The advent of outline font technology was the very starting point of desktop publishing (or to be more precise, its taking off).
Outline fonts are describing characters mathematicaly, as a series of curves and lines. So they are fully scalable and have unlimited resolution; they can be printed at any size.
Different methods are used to describe the outline; Type 1, 3 or type 5 fonts are using Postscript. Because printer are still using little dots to print on a sheet of paper, the printing process of Outline Fonts involves rasterization : the characters are transformed into dots "on the fly" by a RIP (Raster Image Processor), using the outline information.
This process can either occurs in the computer or in the printer. For example, Postscript printers includes a device that rasterize the Type 1 font, while this process is done in the computer for Type 3 (using a "BuildChar" routine included in the font).

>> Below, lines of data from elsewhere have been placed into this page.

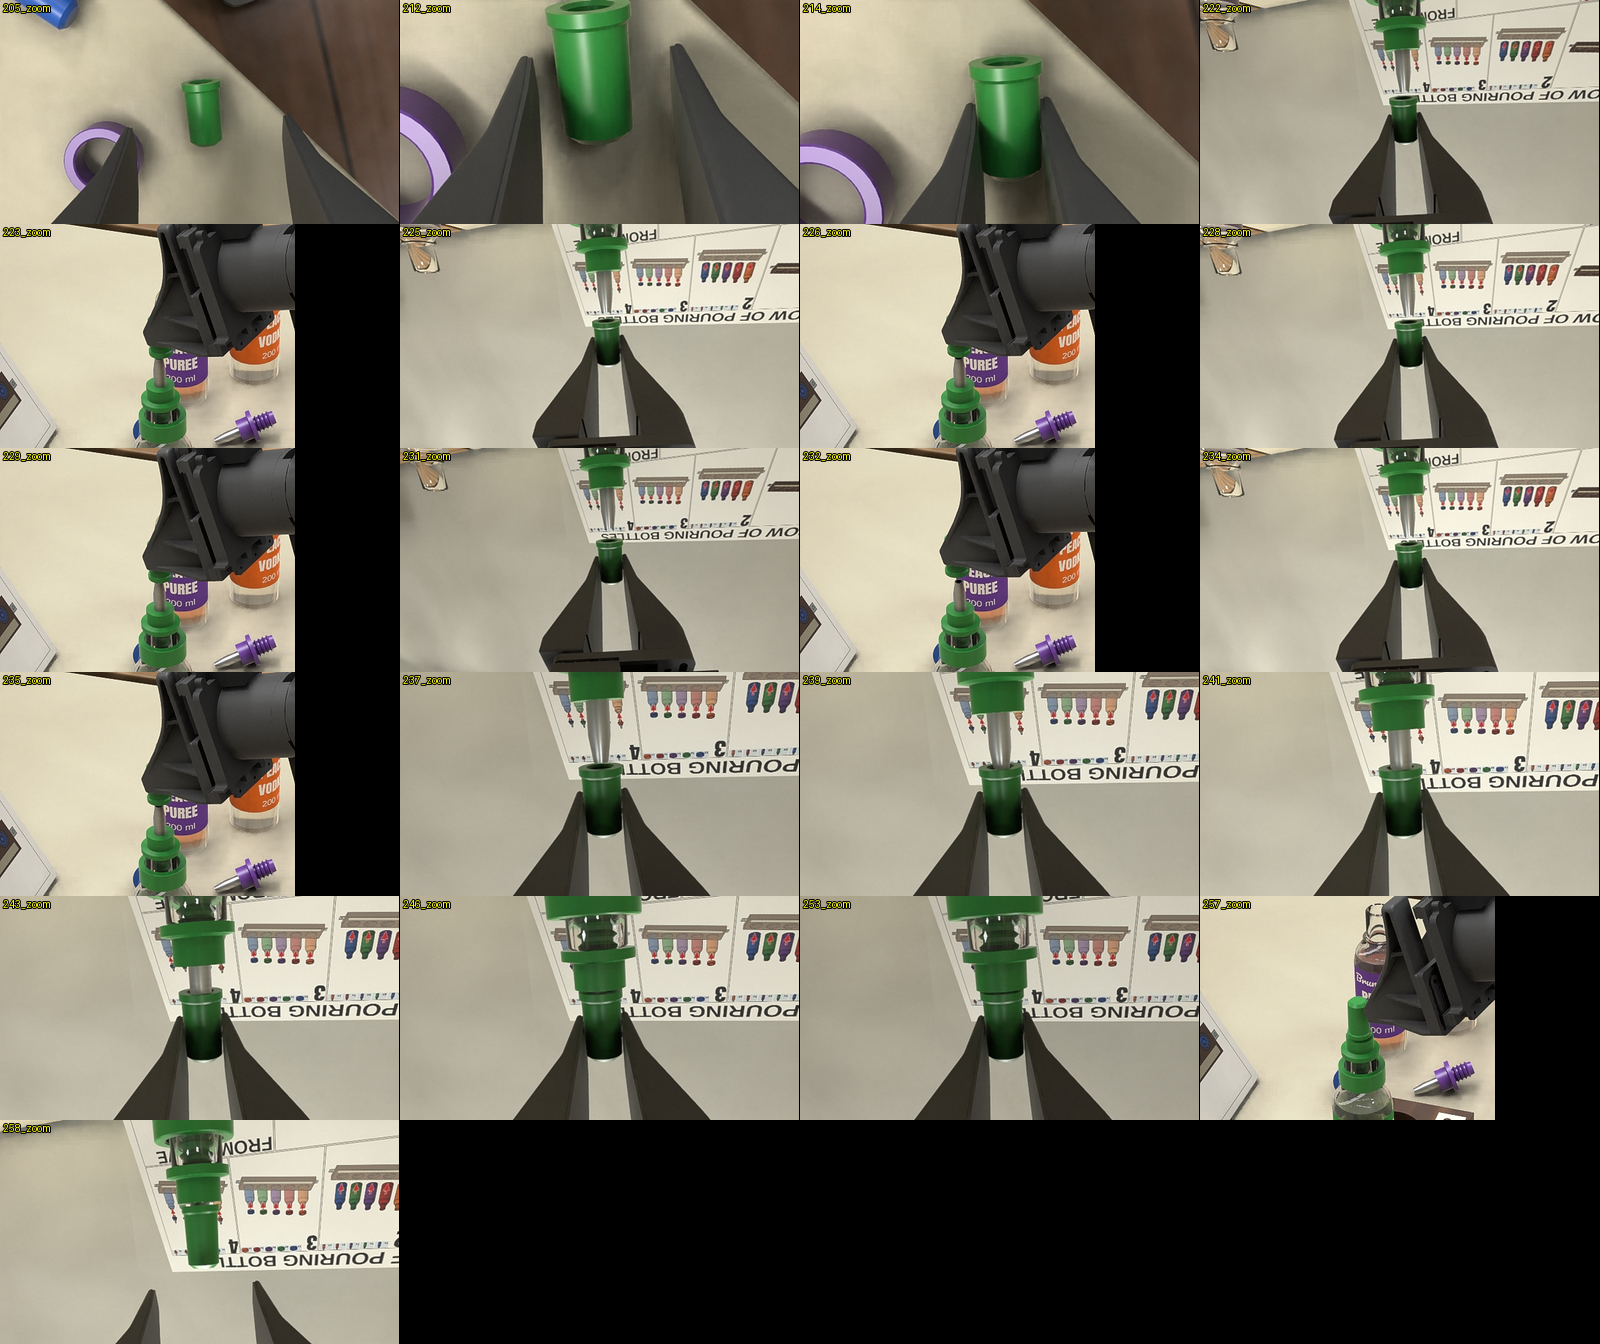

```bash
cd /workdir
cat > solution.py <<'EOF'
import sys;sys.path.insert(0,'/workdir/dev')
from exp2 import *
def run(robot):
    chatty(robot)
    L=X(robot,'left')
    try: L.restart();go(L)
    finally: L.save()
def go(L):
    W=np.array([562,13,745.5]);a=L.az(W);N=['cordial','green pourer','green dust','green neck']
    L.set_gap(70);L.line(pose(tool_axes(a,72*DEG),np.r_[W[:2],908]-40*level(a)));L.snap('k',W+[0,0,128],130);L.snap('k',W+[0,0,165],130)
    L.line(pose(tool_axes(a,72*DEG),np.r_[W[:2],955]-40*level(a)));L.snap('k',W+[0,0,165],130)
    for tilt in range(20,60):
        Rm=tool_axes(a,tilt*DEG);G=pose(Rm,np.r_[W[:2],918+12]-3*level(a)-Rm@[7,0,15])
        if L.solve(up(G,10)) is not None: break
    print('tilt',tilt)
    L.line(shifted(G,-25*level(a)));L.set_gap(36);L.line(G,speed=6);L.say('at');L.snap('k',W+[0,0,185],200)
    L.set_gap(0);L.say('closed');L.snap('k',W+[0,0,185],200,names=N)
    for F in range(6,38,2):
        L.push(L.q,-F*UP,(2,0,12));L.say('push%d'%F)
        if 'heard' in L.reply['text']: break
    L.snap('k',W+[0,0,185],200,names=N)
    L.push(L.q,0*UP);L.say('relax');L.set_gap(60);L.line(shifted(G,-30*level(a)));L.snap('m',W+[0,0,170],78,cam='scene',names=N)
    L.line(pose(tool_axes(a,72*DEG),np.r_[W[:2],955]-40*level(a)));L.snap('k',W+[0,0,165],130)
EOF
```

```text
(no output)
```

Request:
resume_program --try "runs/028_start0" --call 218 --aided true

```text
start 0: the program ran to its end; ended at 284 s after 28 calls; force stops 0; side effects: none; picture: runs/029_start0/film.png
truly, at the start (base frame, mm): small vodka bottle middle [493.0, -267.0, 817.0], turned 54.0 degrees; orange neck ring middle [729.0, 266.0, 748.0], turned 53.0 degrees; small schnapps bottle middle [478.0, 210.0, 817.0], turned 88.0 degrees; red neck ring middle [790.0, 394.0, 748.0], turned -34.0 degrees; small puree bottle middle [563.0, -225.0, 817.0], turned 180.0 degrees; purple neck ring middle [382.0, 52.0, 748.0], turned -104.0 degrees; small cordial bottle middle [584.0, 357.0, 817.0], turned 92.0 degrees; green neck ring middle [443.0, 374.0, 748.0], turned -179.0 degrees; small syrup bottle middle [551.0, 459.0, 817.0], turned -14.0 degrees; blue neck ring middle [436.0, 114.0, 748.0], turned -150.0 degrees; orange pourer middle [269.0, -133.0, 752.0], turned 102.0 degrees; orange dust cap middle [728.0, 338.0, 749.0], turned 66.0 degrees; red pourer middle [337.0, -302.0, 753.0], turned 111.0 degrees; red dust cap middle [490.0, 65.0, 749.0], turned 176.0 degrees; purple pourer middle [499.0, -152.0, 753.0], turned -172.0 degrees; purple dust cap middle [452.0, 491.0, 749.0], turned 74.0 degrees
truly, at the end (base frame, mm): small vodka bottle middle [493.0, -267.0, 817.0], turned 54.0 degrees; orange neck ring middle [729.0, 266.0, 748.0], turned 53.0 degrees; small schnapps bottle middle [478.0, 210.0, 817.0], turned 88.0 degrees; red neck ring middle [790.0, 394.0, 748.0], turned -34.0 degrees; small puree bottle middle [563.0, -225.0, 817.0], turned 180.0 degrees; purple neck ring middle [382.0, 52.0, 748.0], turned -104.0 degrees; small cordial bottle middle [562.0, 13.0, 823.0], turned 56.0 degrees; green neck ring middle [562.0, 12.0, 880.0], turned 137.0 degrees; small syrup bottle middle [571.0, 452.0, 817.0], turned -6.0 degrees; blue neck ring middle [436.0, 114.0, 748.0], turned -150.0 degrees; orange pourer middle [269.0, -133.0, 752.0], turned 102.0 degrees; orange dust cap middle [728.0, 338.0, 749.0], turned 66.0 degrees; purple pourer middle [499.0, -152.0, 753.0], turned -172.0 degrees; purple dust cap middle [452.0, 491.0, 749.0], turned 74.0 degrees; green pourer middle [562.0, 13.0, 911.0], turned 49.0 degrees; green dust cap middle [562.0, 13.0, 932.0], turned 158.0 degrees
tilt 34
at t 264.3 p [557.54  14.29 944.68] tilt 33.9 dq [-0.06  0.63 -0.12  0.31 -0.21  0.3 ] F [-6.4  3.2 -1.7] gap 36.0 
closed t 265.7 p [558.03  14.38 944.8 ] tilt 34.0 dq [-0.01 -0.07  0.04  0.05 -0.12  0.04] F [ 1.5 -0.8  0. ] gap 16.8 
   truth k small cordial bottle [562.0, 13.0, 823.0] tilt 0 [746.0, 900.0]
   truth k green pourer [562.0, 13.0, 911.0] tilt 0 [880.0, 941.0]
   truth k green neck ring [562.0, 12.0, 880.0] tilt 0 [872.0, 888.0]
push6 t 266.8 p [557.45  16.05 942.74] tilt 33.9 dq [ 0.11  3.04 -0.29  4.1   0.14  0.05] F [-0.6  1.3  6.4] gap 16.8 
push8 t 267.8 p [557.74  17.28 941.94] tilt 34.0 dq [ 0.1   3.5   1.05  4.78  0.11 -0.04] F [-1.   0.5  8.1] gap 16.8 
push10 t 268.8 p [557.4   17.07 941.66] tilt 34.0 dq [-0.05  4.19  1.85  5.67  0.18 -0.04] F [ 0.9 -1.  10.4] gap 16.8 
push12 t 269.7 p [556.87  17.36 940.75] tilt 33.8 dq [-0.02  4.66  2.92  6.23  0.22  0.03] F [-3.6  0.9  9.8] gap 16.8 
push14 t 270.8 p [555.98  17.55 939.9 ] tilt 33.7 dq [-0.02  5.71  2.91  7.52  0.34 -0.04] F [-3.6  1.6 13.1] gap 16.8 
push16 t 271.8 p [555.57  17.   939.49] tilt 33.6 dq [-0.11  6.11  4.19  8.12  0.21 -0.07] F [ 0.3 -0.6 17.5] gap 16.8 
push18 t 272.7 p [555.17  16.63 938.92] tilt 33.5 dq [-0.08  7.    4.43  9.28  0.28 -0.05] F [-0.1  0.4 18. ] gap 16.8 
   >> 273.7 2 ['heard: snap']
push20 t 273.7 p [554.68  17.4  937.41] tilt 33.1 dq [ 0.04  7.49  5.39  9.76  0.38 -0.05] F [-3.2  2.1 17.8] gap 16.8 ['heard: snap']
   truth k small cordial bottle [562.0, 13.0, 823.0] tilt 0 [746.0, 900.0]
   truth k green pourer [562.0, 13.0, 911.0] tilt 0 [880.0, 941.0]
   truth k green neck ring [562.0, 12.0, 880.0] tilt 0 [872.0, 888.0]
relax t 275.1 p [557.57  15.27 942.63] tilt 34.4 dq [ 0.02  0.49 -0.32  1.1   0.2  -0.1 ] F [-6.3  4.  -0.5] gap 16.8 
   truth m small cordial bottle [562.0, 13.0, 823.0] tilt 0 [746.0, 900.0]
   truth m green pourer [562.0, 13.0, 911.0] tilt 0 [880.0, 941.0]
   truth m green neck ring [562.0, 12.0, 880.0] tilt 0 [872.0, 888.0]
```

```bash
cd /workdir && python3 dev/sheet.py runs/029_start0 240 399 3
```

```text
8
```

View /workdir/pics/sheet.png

Added to the outline file, an outline fonts also features screen files, and hints. Screen files are the informations normaly used for screen restitution. The hints are indications on how to place the dots in order to obtain the best restitution at a specific definition (i.e. for a specific numbers of dots in the grid).
The First outline technology was using Postscript and gave birth to the type 1 fonts. This particular language is owned by Adobe system inc. and describe a page using Bezier curves (a system invented by the french mathematician Bézier). If you are using Adobe Illustrator, you have a fair idea of how it works, since it was originally uniquely a Postscript user-friendly programming software : each thing you are allowed to do when building a graphic object corresponds to a Postscript function. You can even read Postscript if you open an EPS (Encapsulated PostScript) file generated by Illustrator with a text editor (simple text, word or any other). It will consists in a text describing the graphism, featuring numbers (coordinates of points and tangents), and words (functions successively applied to build the graphism).


IS THERE LIFE AFTER POSTSCRIPT?
Adobe also proposed to use this technology for screen restitution, and the Display Postscript system was adopted in 1988 by steve Jobbs's NeXT computer. Some attemps of third-party Postscript fonts were done, like Type 3 fonts, but did not questionned Adobe's supremacy.

The fact that the Postscript language is owned by someone else, added to the high cost of licençing it, probably explains why Apple did not adopted Display Postscript when Adobe proposed it the first time. Apple even developped an alternative graphic environnement named QuickDraw GX that gave birth to the True Types. True Types (originaly named Royal fonts) were developped with Microsoft in the early 1990s, in order to challenge the supremacy of Postscript fonts and Postscript technology.
Today the True type rendering engine is included in both Mac and Windows OSs. So the non-bitmap option seems to have win. But even if they don't need Bitmap Files, these outline fonts often features some (explanations at the True Type section), and so, bitmap Fonts are not, in a sense, really obsolete.

The latest developement in font technology, the Open Fonts, are a superset of Type 1 fonts and True types, and so are an outline format

Finally, since the joint-venture of NeXT and Apple in 1998, there's no news about the adoption of Display Postscript on Macintosh (one of the futuristic features of Steve Jobs' NeXT OS was the inclusion of Postscript Technology in the System). MacOS X with its dFont format doesn't seem to have gone further in that direction...

So Bitmaps are doomed at short or middle range terms, but still alive!